Oak Hill won the Senior PGA by a knockout: There were boatloads of bogeys and only three rounds in the 60s, and the final threesome on Sunday went a combined 18 over. "The course is unrelenting," said David Eger, whose closing 70 lifted him from 24th to 16th. "It's simply a difficult golf course for old men."

The PGA of America didn't learn anything from its previous visit to Oak Hill, for the '03 PGA Championship, which featured folded-over eight-inch rough that proved to be an equalizer. The rough last week was fresh and springy and somewhere between four and five inches in height. If you think the pitchout back to the fairway is an exciting shot, you probably also watch hockey for the icing calls, look forward to TV timeouts and enjoyed the heck out of the Senior PGA.

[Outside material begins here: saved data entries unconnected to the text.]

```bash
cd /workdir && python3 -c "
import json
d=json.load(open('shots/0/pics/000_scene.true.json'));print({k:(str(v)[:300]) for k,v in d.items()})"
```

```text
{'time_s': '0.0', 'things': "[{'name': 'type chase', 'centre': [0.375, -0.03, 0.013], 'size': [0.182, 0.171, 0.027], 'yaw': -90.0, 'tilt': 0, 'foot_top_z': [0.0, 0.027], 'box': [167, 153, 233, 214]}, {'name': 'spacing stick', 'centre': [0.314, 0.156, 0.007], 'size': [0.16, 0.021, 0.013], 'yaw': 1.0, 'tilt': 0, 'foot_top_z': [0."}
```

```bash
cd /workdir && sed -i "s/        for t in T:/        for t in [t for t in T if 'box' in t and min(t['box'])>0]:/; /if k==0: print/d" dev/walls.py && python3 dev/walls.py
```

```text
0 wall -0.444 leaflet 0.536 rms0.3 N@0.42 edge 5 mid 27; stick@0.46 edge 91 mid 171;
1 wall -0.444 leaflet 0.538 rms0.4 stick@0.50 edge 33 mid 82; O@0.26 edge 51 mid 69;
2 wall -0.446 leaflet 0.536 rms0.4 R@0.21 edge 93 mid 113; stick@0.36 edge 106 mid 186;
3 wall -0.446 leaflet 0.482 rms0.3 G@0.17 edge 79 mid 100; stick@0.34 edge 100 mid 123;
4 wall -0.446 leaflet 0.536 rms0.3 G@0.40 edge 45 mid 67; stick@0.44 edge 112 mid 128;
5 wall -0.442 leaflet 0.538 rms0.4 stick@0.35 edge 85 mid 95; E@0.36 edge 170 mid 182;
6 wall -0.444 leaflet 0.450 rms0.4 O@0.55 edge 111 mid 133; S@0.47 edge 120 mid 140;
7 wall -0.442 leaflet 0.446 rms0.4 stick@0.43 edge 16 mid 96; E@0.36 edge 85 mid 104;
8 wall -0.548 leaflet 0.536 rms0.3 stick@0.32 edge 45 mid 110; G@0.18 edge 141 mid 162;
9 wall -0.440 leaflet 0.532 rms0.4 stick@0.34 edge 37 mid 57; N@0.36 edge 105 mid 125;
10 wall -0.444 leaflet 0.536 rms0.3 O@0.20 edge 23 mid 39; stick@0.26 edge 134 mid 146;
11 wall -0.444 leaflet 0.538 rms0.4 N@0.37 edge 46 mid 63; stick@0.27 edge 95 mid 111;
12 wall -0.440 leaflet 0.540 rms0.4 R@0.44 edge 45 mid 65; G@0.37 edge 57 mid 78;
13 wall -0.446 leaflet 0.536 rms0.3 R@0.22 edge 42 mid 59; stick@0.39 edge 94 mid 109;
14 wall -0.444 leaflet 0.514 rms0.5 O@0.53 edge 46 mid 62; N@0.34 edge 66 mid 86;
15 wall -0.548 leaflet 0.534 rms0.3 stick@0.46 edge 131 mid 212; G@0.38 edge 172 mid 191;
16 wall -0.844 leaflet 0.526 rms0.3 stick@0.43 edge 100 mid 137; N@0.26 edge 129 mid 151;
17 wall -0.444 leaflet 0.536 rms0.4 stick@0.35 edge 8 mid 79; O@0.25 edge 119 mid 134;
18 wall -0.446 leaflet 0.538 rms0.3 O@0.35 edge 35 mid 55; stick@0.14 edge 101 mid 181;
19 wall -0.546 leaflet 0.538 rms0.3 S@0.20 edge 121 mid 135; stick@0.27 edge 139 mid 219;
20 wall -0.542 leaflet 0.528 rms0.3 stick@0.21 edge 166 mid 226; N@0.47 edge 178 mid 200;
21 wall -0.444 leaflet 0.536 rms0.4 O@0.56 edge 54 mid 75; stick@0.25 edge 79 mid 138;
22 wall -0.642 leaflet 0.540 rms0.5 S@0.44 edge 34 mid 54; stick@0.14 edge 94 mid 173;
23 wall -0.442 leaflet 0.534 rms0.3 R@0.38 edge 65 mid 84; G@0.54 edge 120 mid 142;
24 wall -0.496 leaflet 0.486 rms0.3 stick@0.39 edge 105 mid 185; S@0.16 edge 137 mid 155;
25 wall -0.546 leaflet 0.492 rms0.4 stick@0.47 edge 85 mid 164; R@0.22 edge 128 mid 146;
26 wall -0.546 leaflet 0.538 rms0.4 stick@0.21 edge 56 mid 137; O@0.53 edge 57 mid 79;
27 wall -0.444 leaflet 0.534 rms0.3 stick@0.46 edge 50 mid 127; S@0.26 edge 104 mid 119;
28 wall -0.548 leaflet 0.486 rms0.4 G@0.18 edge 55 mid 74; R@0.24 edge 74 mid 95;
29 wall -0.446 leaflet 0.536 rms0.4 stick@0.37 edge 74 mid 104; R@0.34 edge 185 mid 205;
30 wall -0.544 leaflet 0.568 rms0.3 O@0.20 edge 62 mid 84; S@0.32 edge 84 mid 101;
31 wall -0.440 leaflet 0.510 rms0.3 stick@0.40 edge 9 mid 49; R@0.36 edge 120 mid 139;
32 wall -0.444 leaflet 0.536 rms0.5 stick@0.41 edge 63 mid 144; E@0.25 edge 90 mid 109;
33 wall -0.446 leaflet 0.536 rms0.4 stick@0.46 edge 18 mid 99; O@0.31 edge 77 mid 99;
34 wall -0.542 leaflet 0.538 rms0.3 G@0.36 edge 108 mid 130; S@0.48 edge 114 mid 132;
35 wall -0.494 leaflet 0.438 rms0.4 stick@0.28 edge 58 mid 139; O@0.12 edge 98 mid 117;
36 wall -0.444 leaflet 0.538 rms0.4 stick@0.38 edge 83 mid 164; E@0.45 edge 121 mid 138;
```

Never have so many pro golfers been made to look so stupid by missing so many greens with stubbed chips, pitches and flops. On Sunday, Langer, the meticulous (and in these conditions slow-playing) German, hit his drive into the rough a few paces short of the 14th green. The pin was five steps onto the green. It might've been a relatively easy flop shot from a normal lie, but Langer's best effort left him just in the edge of the deep cut. So much for a birdie opportunity. Langer got up and down to save his par.

"They said the rough was 3 1/2 inches long. It looked more like five to me," Langer said. "It was very juicy, dark green, like fertilized rough. Chipping was extremely difficult out of that thick grass."

Players gave the setup mixed reviews. It's a major championship, some said, so it's supposed to be difficult. Second-round leader Tom Purtzer called it "borderline too hard" before he plummeted with a third-round 81.

The numbers don't lie. Haas won with a seven-over 287, the highest winning score in relation to par in Senior PGA history and the second highest on the Champions tour. (Arnold Palmer was nine over when he won the 1981 U.S. Senior Open at Oakland Hills.) The cut, which was made at 12 over, was a stroke lower than the tour record set at the '90 Senior PGA at PGA National.

Jim Woodward, whose closing 79 left him in 46th place (at 20 over), spoke for many. "If I ever come back to Oak Hill again, it will be too soon. I give. [Oak Hill] wins. Here's the good news: Anywhere I go from here is going to be easier."

The course's difficulty made for a close but ugly finish. The final threesome—Haas, Langer and Jeff Sluman, Rochester's favorite son—combined for two birdies and 18 bogeys or double bogeys in the final round.